My best friends decided they hated me when I told them Jason and I were getting married. I have seen one of them since graduation and she has been nice to me. Preparing for my wedding should have been one of the happiest times of my life...unfortunately, it's when my second parents decided to shun me and my best friends decided to hate me. Amy apologized to me a few weeks ago for being mean to me during this time. I know that Amy loves me and I love her...even if I'm not her favorite sister-in-law. I was her favorite for awhile, but when Jesse got married, she told me I just couldn't be her favorite any more. Do you know what she told me? I'm her third favorite. I come behind Cory's wife (just in case Cory ever gets married). It's ok...I've learned to live with it...**sniff, sniff**

Sunday, May 28, 2006

We're In...

We officially live in our new house now. I can't wait to actually cook again. I am so tired of fast food. It's been like a month since I can remember having time to cook. Hopefully tonight I can get the kitchen unpacked and Jason will get our bedroom finished.

We have not purchased internet for our new house yet, but my laptop picks up a wireless signal all over the house. Jason is afraid to do bills on an open connection, so we will still be paying for it eventually.

I'm hoping to develope a new morning routine. I want to ride my bike, do my devotional, shower and (maybe) check out bloglines every morning. We'll see how it goes. I am looking forward to shedding a few pounds in this house. Shepard loves taking bike rides with me and I feel more safe now that we are in town. Last year, I was taking rides every day and losing weight...then I had an encounter with a windowless white van on a country road outside Morristown. I know that the Lord is with me and that He protects me, but I was terrified. I pedalled as fast as I could to get back to the edge of town where houses are. Luckily, an old man was riding his mower out of the garage, I pulled my bike over like I new the guy and the white van that had been following me for 1/2 mile finally went around. We were on a country road, so the guy could have passed me at any time. The Lord spared me. Riding in town should be a lot better.

Wednesday, May 24, 2006

My Life in Boxes

The good things about moving:

1. I found that Bon Jovi CD that I've been missing...
2. I get to play with tape...
3. It's a workout...

Ok...so that list should have ended with #1.

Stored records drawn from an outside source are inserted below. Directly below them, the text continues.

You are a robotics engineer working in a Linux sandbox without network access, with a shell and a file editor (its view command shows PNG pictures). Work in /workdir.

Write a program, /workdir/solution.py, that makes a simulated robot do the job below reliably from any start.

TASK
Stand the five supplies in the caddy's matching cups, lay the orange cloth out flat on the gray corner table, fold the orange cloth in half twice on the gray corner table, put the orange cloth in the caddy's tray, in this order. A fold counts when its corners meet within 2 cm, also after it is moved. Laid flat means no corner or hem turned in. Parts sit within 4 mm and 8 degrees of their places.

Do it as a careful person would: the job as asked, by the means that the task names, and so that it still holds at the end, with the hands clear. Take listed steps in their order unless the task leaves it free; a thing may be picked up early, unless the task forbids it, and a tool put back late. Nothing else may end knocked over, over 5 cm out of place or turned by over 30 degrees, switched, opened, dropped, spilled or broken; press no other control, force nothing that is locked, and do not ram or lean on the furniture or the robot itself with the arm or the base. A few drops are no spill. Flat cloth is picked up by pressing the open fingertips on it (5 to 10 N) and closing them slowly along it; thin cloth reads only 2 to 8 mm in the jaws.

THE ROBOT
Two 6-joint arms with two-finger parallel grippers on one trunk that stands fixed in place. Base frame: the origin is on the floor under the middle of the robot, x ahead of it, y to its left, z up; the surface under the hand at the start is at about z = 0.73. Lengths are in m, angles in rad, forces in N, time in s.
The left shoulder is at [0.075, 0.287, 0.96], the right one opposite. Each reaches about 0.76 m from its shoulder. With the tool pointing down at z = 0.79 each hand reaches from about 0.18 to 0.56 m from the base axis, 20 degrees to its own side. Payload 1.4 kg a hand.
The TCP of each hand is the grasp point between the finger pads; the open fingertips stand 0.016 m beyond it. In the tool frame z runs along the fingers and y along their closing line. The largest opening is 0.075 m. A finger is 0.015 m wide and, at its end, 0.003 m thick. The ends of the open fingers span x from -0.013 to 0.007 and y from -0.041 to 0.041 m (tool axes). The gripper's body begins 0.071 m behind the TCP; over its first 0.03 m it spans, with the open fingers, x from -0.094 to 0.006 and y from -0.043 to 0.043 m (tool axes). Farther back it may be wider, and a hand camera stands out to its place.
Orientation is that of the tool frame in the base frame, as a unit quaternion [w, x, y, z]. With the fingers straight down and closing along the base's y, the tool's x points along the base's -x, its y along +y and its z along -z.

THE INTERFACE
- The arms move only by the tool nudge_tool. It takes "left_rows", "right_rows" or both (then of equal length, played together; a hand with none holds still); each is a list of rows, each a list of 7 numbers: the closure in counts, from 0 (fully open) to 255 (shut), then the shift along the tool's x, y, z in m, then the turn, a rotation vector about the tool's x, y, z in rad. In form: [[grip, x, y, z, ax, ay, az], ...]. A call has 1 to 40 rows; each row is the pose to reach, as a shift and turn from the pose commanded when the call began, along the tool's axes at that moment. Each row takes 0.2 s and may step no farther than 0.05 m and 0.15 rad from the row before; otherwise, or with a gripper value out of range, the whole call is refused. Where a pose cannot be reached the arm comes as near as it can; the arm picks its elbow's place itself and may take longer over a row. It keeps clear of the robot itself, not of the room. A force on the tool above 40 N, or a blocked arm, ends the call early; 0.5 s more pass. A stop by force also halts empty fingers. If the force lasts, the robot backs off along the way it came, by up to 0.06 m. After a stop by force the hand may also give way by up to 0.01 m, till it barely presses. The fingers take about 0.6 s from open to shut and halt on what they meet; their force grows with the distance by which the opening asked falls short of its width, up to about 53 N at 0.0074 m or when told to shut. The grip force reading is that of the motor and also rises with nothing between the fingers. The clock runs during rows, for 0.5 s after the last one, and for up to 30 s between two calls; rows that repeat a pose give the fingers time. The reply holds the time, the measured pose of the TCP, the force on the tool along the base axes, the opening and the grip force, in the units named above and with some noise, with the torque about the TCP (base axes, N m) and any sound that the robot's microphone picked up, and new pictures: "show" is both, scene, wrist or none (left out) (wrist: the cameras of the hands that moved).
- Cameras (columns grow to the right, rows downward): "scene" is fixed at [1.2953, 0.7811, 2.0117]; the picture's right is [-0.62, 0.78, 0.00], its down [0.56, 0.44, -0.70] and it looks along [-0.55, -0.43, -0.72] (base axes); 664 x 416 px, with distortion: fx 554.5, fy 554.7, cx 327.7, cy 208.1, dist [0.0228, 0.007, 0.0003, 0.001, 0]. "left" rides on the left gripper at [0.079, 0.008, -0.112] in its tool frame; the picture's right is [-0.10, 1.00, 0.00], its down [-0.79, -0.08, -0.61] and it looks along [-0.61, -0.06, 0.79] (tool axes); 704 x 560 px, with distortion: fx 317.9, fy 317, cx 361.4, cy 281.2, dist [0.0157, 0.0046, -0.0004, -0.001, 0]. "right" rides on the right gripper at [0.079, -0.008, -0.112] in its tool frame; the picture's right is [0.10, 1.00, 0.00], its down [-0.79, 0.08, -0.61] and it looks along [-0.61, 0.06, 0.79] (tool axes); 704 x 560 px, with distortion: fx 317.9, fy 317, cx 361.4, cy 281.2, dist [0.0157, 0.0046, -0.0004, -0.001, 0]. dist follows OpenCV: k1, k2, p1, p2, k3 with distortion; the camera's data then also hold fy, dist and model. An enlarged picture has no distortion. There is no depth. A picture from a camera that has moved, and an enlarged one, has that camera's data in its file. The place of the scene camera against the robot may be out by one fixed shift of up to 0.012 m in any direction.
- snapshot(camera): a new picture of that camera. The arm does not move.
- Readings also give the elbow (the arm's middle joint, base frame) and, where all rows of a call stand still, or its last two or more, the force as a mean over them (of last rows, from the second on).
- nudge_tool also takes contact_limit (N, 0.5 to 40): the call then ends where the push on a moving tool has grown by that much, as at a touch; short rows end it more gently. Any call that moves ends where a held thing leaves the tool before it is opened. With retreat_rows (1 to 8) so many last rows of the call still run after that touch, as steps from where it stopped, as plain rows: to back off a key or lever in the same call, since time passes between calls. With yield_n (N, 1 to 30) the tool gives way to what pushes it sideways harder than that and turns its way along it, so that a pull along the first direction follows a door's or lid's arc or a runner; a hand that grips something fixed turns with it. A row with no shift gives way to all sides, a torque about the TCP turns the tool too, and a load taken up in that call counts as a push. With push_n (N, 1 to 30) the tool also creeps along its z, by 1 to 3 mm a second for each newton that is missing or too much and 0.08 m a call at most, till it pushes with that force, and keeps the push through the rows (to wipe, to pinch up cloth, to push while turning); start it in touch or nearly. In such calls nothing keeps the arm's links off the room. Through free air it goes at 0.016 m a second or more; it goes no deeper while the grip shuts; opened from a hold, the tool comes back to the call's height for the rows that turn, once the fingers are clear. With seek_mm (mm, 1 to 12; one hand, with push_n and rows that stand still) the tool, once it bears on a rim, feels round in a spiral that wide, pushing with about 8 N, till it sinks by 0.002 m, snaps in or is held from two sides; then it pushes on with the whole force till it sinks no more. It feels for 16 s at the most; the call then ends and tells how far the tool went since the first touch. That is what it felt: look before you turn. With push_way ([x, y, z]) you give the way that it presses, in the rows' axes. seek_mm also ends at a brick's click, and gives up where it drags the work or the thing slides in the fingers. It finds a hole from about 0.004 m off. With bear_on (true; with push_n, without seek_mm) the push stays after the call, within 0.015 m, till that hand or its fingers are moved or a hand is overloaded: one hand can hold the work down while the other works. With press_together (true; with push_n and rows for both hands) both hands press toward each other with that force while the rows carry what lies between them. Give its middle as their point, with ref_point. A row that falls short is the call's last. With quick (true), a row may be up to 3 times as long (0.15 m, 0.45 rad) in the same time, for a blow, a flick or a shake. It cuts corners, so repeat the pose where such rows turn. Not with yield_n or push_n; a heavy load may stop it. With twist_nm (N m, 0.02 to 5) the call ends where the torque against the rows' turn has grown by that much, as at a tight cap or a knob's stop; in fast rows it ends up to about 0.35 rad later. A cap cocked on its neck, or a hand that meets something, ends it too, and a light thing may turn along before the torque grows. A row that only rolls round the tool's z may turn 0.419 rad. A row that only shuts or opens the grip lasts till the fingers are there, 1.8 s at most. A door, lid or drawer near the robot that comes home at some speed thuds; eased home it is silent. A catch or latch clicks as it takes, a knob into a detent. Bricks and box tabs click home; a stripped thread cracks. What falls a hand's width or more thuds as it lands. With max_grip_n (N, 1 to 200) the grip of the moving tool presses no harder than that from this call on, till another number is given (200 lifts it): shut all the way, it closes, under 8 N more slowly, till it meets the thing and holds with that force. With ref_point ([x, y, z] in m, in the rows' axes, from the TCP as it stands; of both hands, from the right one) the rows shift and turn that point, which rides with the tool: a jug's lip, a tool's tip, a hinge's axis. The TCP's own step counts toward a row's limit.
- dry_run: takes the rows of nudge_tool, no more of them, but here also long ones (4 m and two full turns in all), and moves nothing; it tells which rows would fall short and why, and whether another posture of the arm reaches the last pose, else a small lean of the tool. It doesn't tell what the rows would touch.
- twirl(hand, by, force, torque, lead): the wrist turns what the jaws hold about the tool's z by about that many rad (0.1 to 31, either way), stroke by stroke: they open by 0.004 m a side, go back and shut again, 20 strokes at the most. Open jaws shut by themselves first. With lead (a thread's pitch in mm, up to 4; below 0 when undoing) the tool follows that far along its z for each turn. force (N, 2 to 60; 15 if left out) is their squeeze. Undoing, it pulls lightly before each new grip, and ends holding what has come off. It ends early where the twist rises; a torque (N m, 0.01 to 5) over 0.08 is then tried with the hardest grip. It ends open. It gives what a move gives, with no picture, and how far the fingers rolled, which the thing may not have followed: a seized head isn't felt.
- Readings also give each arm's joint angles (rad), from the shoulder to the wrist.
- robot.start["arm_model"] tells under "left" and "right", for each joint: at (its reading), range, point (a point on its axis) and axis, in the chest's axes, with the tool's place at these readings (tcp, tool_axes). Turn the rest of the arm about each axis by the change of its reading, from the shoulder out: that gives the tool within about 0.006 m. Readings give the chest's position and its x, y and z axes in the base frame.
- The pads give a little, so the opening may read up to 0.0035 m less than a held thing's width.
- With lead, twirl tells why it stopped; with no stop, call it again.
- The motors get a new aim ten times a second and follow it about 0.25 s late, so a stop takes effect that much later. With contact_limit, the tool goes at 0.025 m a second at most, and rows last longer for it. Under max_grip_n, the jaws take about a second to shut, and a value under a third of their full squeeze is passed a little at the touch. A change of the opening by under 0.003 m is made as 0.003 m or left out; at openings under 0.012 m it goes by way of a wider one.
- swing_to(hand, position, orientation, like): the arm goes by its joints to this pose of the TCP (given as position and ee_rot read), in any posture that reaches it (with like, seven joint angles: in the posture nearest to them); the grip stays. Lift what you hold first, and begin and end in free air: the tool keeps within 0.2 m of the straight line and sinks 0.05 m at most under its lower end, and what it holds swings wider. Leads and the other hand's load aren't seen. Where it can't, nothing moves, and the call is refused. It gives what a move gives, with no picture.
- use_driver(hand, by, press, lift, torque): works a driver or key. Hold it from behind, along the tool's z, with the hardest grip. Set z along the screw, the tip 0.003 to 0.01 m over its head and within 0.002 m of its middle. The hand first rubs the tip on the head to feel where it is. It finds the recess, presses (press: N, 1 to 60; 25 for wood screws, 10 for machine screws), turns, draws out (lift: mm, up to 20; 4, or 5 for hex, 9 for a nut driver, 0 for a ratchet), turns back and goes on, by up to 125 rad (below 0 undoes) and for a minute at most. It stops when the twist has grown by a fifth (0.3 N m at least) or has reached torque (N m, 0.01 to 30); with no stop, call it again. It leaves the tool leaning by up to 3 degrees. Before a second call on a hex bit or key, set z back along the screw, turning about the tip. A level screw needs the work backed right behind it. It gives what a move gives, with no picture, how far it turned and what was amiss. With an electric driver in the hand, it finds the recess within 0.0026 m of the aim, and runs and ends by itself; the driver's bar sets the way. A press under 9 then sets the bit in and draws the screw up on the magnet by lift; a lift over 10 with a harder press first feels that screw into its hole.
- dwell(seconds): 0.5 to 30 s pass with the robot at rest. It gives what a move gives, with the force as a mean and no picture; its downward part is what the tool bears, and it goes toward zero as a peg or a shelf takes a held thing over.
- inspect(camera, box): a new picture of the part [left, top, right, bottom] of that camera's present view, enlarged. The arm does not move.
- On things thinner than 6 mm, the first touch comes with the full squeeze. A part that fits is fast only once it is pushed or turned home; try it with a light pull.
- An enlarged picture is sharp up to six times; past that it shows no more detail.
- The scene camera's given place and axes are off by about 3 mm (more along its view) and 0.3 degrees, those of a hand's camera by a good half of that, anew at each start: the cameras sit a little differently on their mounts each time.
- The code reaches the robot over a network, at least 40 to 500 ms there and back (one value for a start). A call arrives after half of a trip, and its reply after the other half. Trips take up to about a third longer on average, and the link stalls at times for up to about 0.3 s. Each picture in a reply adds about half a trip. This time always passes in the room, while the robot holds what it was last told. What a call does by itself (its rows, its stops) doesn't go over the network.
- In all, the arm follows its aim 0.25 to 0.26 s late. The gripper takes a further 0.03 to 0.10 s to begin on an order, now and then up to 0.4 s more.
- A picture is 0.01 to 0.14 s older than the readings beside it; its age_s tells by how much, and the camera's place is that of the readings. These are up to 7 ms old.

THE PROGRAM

I have had a few inquiries about a house-warming party. I have never been to one, been invited to one, etc, so I don't really know what this means aside from inviting people to my house. Can someone please tell me how one goes about having a house-warming party? If we were to have one, should I fix dinner for everyone or have finger foods or something? Who should be invited, etc? As you can see, I know nothing. I think it would be fun to have people over in our new house, but I don't know the first thing about doing this. Any ideas or information would be appreciated. Thanks guys!

Tuesday, May 23, 2006

We Can Do It!

First a direct comment to Brenda: Just wait til you see how much we got done last night! We had a mission to complete nine tasks last night. Of all nine, the only oversight was that we forgot to clean the built-in in the computer room. You won't even recognize the house when you see it today.

I now have hope that if we could complete all that we did last night, then packing should be easy.

I had a really bad dream last night. There is one wall that I hope to paint, but it's not yet painted. I had a dream that my husband painted that wall with some of the blue left over from Shepard's room...eek. He better not!

I have been praying that God will give me dreams, that the enemy will not have any hold over my thoughts/dreams and that God will allow me to remember the dreams when I wake up. The other night, I didn't sleep well, because I was praying the whole night that God would give me a dream. I did end up having a dream, but it was really weird! I can try to explain it, but it won't make much sense.

I saw the black night sky all around. Then orange spots began popping up all over the black. The orange was kind-of eating at the black as the orange overtook the night sky. When the orange started popping out, I asked, what is this? I was told that the orange areas are the holes in the ozone and that they are continuing to grow. As the orange became more apparent and the black grew very weak, a bright white light busted through the "ozone". The white never stopped moving, but somehow it stayed just above the earth. The white was beautiful, but I can't really describe it. That was pretty much the end of the dream.

Monday, May 22, 2006

Not Much to Say

Shepard is growing so much. He likes to lay down in the bath tub now...it was a little scary at first, but he's a pretty smart kid (meaning, he accidentally stuck his face in the water and learned he better not do that again). He laid down in the bath tub yesterday before church. If he grows just a few more inches, he'll have to start bending his legs if he wants to lay down in the bathtub. But, that won't happen before we move.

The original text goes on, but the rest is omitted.